Per diventare cittadini
danesi, dal 1° gennaio è obbligatorio stringere la mano al sindaco
o a un funzionario statale. La legge voluta dal governo di
centrodestra può interpretarsi come un sopruso provocatorio nei
confronti dei musulmani, e anche degli ebrei tradizionalisti, visto
che in codeste religioni vige – più o meno rispettato –
l'obbligo di astenersi in pubblico dal contatto fisico con persone
dell'altro sesso. Molti sindaci danesi, riferisce “ Le Monde”,
annunciano che faranno di tutto per evitare di applicare la legge,
perché a loro avviso viola la libertà religiosa e ha un chiaro
intento islamofobo. La ministra dell’Integrazione, Inger Stojberg,
nega invece qualsiasi proposito discriminatorio e la mette sul piano
della «lealtà» e del «rispetto»: «È chiaramente un simbolo. In
questo paese c’è l’uguaglianza, l’abbiamo da parecchie
generazioni e abbiamo lottato per averla. È dunque nostro dovere
proteggerla e rispettarla».
La scelta si collega
all'orientamento “duro” verso gli immigrati della coalizione di
centrodestra che governa da qualche anno in Danimarca e che tende a
rafforzare le misure di assimilazione.
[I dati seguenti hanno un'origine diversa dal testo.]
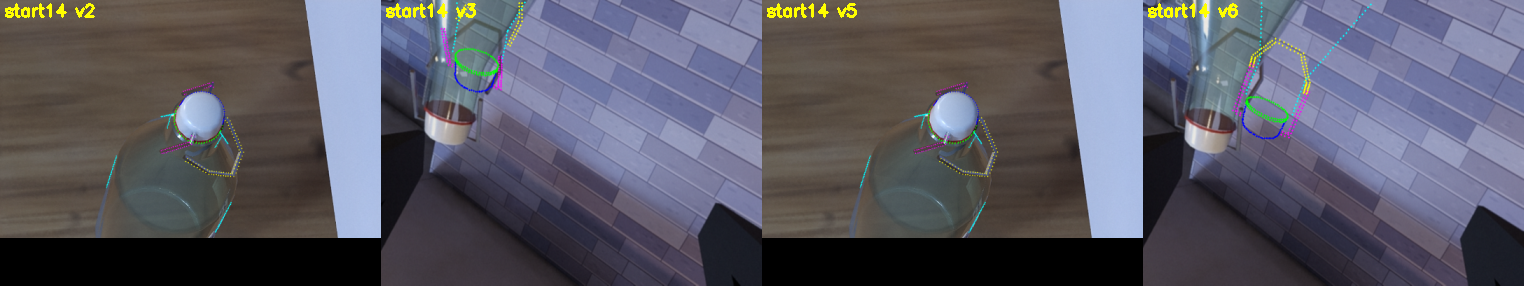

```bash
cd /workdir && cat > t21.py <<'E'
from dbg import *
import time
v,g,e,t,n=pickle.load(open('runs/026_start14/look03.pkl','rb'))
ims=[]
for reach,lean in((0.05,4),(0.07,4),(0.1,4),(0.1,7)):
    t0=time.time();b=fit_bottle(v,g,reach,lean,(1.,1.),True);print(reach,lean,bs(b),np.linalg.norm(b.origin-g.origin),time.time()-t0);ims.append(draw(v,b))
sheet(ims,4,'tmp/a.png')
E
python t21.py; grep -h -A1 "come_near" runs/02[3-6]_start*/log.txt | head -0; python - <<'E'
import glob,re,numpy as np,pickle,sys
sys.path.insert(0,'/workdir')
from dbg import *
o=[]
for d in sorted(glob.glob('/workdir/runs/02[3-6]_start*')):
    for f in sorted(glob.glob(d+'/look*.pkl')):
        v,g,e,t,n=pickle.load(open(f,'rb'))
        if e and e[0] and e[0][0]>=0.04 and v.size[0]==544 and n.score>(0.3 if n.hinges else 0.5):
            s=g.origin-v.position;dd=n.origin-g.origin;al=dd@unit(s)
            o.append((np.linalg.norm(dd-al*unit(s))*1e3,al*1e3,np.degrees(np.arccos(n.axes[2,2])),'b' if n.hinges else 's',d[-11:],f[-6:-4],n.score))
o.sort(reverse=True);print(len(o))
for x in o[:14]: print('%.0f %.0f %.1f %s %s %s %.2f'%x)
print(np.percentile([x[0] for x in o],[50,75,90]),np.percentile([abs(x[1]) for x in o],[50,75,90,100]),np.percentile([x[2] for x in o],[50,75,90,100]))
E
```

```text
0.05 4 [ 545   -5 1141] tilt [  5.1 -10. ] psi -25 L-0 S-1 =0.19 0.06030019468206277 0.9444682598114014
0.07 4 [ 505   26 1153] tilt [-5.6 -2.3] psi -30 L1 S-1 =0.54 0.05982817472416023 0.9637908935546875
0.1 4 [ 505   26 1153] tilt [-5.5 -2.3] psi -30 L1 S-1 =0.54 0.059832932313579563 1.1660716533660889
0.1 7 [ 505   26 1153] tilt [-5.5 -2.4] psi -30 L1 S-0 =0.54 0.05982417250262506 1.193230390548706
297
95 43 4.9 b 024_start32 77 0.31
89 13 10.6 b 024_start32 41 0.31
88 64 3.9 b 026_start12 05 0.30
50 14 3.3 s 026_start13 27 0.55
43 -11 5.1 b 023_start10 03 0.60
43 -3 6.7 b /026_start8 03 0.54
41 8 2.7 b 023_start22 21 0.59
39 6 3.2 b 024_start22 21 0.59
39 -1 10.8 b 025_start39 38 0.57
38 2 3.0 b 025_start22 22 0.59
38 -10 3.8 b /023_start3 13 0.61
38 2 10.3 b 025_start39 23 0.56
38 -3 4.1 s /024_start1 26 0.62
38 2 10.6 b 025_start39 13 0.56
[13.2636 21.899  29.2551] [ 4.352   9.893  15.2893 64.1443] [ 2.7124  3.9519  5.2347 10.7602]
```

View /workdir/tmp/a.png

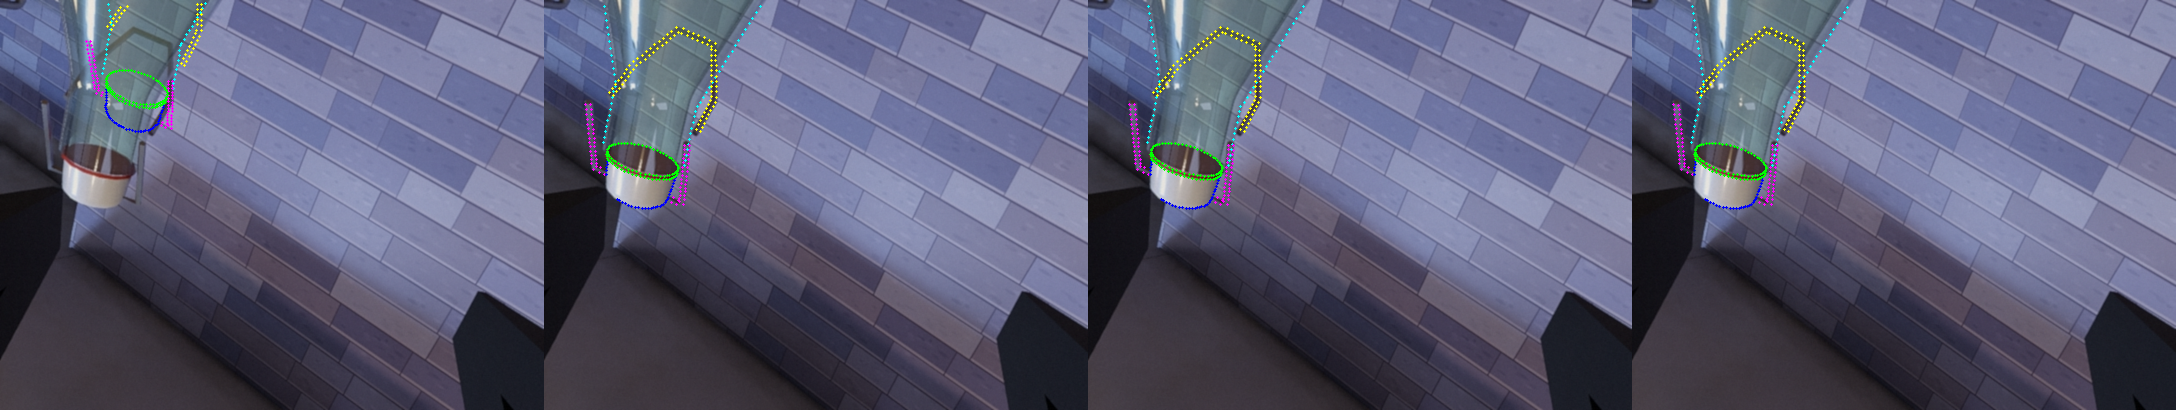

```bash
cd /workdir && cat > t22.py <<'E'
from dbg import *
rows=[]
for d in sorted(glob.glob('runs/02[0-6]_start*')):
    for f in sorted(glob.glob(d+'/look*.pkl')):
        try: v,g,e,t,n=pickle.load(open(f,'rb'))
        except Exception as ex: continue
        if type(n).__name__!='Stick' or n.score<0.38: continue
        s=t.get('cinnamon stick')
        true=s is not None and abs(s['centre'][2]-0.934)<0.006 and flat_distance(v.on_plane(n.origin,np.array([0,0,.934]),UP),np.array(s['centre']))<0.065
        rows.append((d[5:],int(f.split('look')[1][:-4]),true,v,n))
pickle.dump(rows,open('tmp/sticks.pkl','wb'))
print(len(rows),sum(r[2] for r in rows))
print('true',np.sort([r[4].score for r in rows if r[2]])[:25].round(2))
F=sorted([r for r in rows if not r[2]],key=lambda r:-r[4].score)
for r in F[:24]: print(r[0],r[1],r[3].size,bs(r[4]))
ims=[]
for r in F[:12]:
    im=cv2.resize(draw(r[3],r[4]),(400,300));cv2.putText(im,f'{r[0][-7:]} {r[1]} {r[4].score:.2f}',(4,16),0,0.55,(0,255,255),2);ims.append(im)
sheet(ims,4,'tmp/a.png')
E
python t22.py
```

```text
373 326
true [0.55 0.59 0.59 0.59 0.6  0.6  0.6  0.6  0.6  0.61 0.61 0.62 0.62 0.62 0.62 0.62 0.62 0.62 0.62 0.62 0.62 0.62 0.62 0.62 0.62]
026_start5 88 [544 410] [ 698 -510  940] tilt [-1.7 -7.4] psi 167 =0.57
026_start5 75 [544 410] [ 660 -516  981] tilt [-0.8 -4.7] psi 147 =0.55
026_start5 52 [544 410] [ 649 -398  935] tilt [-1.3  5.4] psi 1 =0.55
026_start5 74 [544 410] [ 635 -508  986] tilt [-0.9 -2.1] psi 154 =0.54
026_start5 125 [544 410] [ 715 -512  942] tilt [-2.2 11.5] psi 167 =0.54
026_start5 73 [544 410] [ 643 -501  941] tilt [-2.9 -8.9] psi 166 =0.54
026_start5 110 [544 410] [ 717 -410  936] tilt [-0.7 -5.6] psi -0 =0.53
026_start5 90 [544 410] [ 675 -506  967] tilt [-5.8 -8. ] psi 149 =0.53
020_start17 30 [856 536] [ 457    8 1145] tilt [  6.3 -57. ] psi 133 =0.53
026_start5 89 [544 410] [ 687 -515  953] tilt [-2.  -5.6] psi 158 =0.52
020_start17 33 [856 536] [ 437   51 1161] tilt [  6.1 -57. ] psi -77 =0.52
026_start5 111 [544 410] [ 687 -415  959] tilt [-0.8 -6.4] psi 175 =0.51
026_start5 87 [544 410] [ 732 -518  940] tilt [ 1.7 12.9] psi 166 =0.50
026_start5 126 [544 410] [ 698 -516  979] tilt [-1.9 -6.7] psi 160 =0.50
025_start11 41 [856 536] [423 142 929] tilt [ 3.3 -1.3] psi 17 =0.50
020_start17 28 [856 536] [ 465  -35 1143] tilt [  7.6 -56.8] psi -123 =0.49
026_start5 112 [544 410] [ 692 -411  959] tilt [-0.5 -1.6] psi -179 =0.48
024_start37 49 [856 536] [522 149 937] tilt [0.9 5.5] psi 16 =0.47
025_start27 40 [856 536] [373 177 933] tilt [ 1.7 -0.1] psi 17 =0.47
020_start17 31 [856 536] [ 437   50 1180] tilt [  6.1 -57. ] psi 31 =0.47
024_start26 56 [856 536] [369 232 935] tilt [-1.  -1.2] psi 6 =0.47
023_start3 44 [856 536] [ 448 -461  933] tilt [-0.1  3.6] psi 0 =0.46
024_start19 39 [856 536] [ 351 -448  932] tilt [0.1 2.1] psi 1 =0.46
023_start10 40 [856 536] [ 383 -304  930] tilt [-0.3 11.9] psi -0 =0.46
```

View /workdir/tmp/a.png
L'obbligo della stretta di
mano si aggiunge a una legge, approvata la scorsa estate, che vieta
il velo e il burka in pubblico e anche prima della sua introduzione
le norme danesi sulla cittadinanza erano piuttosto restrittive:
poteva chiederla solo chi è residente da almeno 9 anni, è autonomo
finanziariamente, dimostra di conoscere la lingua, la storia e la
politica danese e non ha precedenti penali.
L'esempio danese sembra
far proseliti in Francia e Svizzera per esempio, e non solo a destra.
A Losanna, per esempio, il sindaco Grégoire Junod, socialista, si è
rifiutato di convalidare la cittadinanza a una donna che ha rifiutato
di stringergli la mano.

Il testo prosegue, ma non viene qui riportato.